Building a Washington That Washington Would Respect

George Washington, who gave our capital its name and whose birthday falls on February 22, authored "Rules of Civility & Decent Behaviour In Company and Conversation." Our first president's first rule was: "Every Action done in Company, ought to be with Some Sign of Respect, to those that are Present." Can Washington, D.C., return to George Washington's ideals?
This post was published on the now-closed HuffPost Contributor platform. Contributors control their own work and posted freely to our site. If you need to flag this entry as abusive, send us an email.

As President Barack Obama and the newly elected Congress argue acrimoniously about issues from immigration reform to authorizing the use of force against ISIS and funding the Department of Homeland Security (DHA), "Washington" has become synonymous with discord and deadlock.

George Washington, who gave our capital its name and whose birthday falls on February 22, authored "Rules of Civility & Decent Behaviour In Company and Conversation." Our first president's first rule was: "Every Action done in Company, ought to be with Some Sign of Respect, to those that are Present."

Can Washington, D.C., return to George Washington's ideals?

Washington, DC, used to be considered a small town. And people treated each other as neighbors. Today the tone in Washington is more akin to Penn Station at rush hour. People not only walk past but talk past one another.

The public is routinely fed talking points from politicians and pundits who personally attack their adversaries. Just this week former New York City Mayor Rudy Giuliani said he doesn't think President Barack Obama "loves America."

"If you get sick, America, the Republican healthcare plan is this: Die quickly," said Rep. Alan Grayson (D-Florida) on the floor of the House.

The least we should expect from our elected officials is that they will be on speaking terms. Then maybe we can hope for collaboration, coordination and -- yes -- even compromise.

It used to be so. After a landslide defeat in the 1980 presidential election, House Speaker Tip O'Neill (D-Massachusetts) said, "We're going to cooperate with the president. It's America first and party second."

Today? Getting the two parties to agree on a budget is nearly impossible. Annual appropriations bills are largely handled en masse and simply carry over spending from year to year. And spending cuts are managed through "sequestration" so that no one's fingerprints are on them.

Meanwhile, party organizations are often pushed to the sidelines as bloggers and pundits enforce the ideological line. In 2013 the government was shut down to make a point. Today funding to fight terrorism at home and abroad is held hostage by both parties.

The problem is that bipartisanship is seen as a weakness at best, treasonous at worst. Politicians in gerrymandered districts do not fear general election defeat so much as being "primaried out."

This has created a new calculus. The optics of combat are preferred over the art of compromise. Those who actually try to govern risk "friendly" fire from within their own ranks and the venom of ideological watchdogs.

The fact is that no meaningful relationship can be sustained without talking, and listening, to one another. This is true in every family -- and for the dysfunctional family on Capitol Hill.

Here's the reality: We live in an era of divided government, as it has been -- with rare exceptions -- for more than three decades. Even when President Ronald Reagan won a landslide reelection in 1984, Democrats held control of the House of Representatives and regained the Senate in 1986.
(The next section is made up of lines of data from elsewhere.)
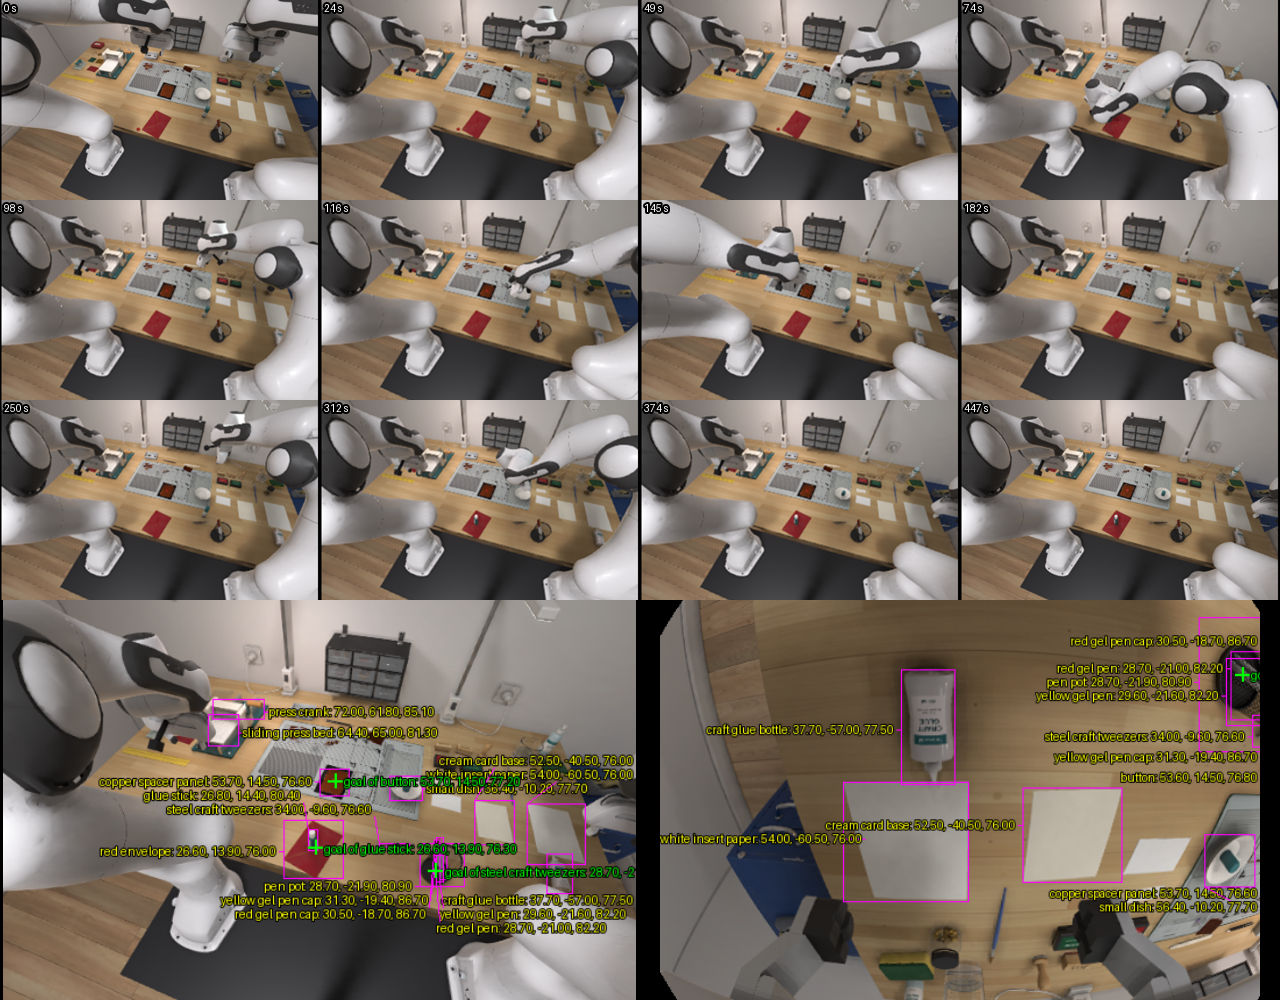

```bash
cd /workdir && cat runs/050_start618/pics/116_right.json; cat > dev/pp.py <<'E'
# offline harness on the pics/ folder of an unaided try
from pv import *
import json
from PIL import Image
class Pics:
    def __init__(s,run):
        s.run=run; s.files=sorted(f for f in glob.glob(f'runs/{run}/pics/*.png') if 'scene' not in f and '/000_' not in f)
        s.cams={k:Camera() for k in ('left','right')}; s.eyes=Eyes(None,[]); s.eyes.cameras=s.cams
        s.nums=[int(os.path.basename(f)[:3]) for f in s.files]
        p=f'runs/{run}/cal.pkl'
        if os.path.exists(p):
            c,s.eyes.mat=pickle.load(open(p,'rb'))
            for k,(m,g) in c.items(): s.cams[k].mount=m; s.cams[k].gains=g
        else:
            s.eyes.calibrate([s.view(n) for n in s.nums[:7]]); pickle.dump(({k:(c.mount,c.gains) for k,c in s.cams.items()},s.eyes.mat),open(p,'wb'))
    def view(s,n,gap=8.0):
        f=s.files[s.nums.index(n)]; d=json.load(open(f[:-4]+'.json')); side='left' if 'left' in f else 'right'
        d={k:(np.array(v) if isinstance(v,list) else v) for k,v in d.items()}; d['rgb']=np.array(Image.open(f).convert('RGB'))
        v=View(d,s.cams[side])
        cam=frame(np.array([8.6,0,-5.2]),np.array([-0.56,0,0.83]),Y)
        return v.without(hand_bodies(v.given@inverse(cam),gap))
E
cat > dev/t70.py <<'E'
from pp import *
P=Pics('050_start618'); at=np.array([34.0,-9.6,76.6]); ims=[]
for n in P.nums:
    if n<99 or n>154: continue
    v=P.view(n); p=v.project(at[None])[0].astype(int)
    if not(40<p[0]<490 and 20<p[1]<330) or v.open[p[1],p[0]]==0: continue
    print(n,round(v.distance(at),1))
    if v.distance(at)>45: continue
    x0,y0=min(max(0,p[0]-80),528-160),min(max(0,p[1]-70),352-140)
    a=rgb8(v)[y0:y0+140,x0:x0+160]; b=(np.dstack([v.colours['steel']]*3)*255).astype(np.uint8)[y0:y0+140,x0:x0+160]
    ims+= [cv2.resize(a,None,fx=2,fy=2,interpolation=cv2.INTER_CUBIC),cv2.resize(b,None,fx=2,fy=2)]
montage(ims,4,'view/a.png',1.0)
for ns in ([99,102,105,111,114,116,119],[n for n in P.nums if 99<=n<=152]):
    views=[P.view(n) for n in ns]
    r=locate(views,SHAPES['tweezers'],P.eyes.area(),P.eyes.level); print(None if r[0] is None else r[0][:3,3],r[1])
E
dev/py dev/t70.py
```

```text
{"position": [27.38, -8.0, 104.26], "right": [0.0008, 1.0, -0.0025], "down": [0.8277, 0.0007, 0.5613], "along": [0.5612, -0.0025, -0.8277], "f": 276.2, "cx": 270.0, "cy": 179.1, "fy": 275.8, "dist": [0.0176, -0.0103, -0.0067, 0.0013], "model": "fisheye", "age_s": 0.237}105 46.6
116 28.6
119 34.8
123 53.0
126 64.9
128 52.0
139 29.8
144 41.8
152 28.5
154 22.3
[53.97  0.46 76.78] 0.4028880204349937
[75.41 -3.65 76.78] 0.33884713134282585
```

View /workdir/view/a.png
Yes, the media shares the blame. I once heard former White House press secretary Marlin Fitzwater tell a story about briefing President Reagan before a press conference. Pushing an extreme line of questioning, he was interrupted: "Marlin, they're not going to ask that."

Today everything is fair game. Are evolution and contraception really the biggest issues we face?!

Politicians are punished for candor and rewarded for obfuscation. Answer a question directly and forthrightly and you have made a rookie mistake. Adroitly avoid the question and you are practically presidential timber.

How do we get back to the small-town tone? First, by changing the terms of debate. Leadership does not mean hiding behind principles until a problem becomes a crisis. It means just the opposite: confronting a problem based on your principles, before it becomes a headline.

We must return to a culture where collaboration is celebrated, not condemned. Speaker O'Neill famously said that "all politics is local." So are all voters. That means working with people who may not share your prescription for responding to a problem but share your goal of solving it. In an era of divided government, no legislative solution will be pure. But there will be items that both sides can embrace and declare victory over.

We should honor the grownups and hold accountable the bomb throwers who disrespect their adversaries and the institution itself. Passion for an issue or idea is welcome, even necessary. What's not is the drive to destroy opponents and even allies for crossing a supposed ideological line. That's not passion; that's parochialism.

Perhaps our representatives and candidates should abide by the same standards of civility outside the halls of Congress that they must meet when speaking from the floor of either chamber. Maybe the next time a pundit or blogger blasts our political leaders for failing to get along so that they can get things done, he or she should think twice before accusing them of misdeeds and misconduct.

We can argue about who broke down the walls of civility. But finger pointing only perpetuates the problem. Instead, let's figure out how we can change the culture from tribal warfare to patriotic problem solving. It is possible to share your vision of America without disparaging half of it.

Who knows? Maybe we can adopt George Washington's "Rules of Civility" for our own time.